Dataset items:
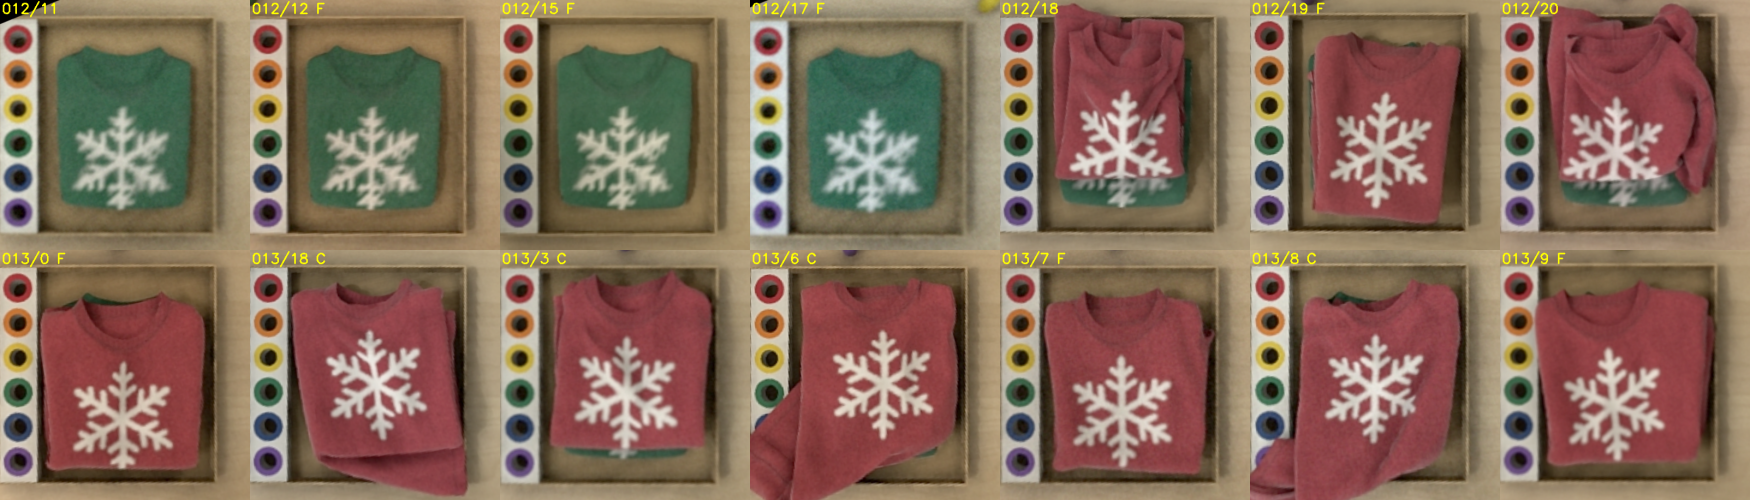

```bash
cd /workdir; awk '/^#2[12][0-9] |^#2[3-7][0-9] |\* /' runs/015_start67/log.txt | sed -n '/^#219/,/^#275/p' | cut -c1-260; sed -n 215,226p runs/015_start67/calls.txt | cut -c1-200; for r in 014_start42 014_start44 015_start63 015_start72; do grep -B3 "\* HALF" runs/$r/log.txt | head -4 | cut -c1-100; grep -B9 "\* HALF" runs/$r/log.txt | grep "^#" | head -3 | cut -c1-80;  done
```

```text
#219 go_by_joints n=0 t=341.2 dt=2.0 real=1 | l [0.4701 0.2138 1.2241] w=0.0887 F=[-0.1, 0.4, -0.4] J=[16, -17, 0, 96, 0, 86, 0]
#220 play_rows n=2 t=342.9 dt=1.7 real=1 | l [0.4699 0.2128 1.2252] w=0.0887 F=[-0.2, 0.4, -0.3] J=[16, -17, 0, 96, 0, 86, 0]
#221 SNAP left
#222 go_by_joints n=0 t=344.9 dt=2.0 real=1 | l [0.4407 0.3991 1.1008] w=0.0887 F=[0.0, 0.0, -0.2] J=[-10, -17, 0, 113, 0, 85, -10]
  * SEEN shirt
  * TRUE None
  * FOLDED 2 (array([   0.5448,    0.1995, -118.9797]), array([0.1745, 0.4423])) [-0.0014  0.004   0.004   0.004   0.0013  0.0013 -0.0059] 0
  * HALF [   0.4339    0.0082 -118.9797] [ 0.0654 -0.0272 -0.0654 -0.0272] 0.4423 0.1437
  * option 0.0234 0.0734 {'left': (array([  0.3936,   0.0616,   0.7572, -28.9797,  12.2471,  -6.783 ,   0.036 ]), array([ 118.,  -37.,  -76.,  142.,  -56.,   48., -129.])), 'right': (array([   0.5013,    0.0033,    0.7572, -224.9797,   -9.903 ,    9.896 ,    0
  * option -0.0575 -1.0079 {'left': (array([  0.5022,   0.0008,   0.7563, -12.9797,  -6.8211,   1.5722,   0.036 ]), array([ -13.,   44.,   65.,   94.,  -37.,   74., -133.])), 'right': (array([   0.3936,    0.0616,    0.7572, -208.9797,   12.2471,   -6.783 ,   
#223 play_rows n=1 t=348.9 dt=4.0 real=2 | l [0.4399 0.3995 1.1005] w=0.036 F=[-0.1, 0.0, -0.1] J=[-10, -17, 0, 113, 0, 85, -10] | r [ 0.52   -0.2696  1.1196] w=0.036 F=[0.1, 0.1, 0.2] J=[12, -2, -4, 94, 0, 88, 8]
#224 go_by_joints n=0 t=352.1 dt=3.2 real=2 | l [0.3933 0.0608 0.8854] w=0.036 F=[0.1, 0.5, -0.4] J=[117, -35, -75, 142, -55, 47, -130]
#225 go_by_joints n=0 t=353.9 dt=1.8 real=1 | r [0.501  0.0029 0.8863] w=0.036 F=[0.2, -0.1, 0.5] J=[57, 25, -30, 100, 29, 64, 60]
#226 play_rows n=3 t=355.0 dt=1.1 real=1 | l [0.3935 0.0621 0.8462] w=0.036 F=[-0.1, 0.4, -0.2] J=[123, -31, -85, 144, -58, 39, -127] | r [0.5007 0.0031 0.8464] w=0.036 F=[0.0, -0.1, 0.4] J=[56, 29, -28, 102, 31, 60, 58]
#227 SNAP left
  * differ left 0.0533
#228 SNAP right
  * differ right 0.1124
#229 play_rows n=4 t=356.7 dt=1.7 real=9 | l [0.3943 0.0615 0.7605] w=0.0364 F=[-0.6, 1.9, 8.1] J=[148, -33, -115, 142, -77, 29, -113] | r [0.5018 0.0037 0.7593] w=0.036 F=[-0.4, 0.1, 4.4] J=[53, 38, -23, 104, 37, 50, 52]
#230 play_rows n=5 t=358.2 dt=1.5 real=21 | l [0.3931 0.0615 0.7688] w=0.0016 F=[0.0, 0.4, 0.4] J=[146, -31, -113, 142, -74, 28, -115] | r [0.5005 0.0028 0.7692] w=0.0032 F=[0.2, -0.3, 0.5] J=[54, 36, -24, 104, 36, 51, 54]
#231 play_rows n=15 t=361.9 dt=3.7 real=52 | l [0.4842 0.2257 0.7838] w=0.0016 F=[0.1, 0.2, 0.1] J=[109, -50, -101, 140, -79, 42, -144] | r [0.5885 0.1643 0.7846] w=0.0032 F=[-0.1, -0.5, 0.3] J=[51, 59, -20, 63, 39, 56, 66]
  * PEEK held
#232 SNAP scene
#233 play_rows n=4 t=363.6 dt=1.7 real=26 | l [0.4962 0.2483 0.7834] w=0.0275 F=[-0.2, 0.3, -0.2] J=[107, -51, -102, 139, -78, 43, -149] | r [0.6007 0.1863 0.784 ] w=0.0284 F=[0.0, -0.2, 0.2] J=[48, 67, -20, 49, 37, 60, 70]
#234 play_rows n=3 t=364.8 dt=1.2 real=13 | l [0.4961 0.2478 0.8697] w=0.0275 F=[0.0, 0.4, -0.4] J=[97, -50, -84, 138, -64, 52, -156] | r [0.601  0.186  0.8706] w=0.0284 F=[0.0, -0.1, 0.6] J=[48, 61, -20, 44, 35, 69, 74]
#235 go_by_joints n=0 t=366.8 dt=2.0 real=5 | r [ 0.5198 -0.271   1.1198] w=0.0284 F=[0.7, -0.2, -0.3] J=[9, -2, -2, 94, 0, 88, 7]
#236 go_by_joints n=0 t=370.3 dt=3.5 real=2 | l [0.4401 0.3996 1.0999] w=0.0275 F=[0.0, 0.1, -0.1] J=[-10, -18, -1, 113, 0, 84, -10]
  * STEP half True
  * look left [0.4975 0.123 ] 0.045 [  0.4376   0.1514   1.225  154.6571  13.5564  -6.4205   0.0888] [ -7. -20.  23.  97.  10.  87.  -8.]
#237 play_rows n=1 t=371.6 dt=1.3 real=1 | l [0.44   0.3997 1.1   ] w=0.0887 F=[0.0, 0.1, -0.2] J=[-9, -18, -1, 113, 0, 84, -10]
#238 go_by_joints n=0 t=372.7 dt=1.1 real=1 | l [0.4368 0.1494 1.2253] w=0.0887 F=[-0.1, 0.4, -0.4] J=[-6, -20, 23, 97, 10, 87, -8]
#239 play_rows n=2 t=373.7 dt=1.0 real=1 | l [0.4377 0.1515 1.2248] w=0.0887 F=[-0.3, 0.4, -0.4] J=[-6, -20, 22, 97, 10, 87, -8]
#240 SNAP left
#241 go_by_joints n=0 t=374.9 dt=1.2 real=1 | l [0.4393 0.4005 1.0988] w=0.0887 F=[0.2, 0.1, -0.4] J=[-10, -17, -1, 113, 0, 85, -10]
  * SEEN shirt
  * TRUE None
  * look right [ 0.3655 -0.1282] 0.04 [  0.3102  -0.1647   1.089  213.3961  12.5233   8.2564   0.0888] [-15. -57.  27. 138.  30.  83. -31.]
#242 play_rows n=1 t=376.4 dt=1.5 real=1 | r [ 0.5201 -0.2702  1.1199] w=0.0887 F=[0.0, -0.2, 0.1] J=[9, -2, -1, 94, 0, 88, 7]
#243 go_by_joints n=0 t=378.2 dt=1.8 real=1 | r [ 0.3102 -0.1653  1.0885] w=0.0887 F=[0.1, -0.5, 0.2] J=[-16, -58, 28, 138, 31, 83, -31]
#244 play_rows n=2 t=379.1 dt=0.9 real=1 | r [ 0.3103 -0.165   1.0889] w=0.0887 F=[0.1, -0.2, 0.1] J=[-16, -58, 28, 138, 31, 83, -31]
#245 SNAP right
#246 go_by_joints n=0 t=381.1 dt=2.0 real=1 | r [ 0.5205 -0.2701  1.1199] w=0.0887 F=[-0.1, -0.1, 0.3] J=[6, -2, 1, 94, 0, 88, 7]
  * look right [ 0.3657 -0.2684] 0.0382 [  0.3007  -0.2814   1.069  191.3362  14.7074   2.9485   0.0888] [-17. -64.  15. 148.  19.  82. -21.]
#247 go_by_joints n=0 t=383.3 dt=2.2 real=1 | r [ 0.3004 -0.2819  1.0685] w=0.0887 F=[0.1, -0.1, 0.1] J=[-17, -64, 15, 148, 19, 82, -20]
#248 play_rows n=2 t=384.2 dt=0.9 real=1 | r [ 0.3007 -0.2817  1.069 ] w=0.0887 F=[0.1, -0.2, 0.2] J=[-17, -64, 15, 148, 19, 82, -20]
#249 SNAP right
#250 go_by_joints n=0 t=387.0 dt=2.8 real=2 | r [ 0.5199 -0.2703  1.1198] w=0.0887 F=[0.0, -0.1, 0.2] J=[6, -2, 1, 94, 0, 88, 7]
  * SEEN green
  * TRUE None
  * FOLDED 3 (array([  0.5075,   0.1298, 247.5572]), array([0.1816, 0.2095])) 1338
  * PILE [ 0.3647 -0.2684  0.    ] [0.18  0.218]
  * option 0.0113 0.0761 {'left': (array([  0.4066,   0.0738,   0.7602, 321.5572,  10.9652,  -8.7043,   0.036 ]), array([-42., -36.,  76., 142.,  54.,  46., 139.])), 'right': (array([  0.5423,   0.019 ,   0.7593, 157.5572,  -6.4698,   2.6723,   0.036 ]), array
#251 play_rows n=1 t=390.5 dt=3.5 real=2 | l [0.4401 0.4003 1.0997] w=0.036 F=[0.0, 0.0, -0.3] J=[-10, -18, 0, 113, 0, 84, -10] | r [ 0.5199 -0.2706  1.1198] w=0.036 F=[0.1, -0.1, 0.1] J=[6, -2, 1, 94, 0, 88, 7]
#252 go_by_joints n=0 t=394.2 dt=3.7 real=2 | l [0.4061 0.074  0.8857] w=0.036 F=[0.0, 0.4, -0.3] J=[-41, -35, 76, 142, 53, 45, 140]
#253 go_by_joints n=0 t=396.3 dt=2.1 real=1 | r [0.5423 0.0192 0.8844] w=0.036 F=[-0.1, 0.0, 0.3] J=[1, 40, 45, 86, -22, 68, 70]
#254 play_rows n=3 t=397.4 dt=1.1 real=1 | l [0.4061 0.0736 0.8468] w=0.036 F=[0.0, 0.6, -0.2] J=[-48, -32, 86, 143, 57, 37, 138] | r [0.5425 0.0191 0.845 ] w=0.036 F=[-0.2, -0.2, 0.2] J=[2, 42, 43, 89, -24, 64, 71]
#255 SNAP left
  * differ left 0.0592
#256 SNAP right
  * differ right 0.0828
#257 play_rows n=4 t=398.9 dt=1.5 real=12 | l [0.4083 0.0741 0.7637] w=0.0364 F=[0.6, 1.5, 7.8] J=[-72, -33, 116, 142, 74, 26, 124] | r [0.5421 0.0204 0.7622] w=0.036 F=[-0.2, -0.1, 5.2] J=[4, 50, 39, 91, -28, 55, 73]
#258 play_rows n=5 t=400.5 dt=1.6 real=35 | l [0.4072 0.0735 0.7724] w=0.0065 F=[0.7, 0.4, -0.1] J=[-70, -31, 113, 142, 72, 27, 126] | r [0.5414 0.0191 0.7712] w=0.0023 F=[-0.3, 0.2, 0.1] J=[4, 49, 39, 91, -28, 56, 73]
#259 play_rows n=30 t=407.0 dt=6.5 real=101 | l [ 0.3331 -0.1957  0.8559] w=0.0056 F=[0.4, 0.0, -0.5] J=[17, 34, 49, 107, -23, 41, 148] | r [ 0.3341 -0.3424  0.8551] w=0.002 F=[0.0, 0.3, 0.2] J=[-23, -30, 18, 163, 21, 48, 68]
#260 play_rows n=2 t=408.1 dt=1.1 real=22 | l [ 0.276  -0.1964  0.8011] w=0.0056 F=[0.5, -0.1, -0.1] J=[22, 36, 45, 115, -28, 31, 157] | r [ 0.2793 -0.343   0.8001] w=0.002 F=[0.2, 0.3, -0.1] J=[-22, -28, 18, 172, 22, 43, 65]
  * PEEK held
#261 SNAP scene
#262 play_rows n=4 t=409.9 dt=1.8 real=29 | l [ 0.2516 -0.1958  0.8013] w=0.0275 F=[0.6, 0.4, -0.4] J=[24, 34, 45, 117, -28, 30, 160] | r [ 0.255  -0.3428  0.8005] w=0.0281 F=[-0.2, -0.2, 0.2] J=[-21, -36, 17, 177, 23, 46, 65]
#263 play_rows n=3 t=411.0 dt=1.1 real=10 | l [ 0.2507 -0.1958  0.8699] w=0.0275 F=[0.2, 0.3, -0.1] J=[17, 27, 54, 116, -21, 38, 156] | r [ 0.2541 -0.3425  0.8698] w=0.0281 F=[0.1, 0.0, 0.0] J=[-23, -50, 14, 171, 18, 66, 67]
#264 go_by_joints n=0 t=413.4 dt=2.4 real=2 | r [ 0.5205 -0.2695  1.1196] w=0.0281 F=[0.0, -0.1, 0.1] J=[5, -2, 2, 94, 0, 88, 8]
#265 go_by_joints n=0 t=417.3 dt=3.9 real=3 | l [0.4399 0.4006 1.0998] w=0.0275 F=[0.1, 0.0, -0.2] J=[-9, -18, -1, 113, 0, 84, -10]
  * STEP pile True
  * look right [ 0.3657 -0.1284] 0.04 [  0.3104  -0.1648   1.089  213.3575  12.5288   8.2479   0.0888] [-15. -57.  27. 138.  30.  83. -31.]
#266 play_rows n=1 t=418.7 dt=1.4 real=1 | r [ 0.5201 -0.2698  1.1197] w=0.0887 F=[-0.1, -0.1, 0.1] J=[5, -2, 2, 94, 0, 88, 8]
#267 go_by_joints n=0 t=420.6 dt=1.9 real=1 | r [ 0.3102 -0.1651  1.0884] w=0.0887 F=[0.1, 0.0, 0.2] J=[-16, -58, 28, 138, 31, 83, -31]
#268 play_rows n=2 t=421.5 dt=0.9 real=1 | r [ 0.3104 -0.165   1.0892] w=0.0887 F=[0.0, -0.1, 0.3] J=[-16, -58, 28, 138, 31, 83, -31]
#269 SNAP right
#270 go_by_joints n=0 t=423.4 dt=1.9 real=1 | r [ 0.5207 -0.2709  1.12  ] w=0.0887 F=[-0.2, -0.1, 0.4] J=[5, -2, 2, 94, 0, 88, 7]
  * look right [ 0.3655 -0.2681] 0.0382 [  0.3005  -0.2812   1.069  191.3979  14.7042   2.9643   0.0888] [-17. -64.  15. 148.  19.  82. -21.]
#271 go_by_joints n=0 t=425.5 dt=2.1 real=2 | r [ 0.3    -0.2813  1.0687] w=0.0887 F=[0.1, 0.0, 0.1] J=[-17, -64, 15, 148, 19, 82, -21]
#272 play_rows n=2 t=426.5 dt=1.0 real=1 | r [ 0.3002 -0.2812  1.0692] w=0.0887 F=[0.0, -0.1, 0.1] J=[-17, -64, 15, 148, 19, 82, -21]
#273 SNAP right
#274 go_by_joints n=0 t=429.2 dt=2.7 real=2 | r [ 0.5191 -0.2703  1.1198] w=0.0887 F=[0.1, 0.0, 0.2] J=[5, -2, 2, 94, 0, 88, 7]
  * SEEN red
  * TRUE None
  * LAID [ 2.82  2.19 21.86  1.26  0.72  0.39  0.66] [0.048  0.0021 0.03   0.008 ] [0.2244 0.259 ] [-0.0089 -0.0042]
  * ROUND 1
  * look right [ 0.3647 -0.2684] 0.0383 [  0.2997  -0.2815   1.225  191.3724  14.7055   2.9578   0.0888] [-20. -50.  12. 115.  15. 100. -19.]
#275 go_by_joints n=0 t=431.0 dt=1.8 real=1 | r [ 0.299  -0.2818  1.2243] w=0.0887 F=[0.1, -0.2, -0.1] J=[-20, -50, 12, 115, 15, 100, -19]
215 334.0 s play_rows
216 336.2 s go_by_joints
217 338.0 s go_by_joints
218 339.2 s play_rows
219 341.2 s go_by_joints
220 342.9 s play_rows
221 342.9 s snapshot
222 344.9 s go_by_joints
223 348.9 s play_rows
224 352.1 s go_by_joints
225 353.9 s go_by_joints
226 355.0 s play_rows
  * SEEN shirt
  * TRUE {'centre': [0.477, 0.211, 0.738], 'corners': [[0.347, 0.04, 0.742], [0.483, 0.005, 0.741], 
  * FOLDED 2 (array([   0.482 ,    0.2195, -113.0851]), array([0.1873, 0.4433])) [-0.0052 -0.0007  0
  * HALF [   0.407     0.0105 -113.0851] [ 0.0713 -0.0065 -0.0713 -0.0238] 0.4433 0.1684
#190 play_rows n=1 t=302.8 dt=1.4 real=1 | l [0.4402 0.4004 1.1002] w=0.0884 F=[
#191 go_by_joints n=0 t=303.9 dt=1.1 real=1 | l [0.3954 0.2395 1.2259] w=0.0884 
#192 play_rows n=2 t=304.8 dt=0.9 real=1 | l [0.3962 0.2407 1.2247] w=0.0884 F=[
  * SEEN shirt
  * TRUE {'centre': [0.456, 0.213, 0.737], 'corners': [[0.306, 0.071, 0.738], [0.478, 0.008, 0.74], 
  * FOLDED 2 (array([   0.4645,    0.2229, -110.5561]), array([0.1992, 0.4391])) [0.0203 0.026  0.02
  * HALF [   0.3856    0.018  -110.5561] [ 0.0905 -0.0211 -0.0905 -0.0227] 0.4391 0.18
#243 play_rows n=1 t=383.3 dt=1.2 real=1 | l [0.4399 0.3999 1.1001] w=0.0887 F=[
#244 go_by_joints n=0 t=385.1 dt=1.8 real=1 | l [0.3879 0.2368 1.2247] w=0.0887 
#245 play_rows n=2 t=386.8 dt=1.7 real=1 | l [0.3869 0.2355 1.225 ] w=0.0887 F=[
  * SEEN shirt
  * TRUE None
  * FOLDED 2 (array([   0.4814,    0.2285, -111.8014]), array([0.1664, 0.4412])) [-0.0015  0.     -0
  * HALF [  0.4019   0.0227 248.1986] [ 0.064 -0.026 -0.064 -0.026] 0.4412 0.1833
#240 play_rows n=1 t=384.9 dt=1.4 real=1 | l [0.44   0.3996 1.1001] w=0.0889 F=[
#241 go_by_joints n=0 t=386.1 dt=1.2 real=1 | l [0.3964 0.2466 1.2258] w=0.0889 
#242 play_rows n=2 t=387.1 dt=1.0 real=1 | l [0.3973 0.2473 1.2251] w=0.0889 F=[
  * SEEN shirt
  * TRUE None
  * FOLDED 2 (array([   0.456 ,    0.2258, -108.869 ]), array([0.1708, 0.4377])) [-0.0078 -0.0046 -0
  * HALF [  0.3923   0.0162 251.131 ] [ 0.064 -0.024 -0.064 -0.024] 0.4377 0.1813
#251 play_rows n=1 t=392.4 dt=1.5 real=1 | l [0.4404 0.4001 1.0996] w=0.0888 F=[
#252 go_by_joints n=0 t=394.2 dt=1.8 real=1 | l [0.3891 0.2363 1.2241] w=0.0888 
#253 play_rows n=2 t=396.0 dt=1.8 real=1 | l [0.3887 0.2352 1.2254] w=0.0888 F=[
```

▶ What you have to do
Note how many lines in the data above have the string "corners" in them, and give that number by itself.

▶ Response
2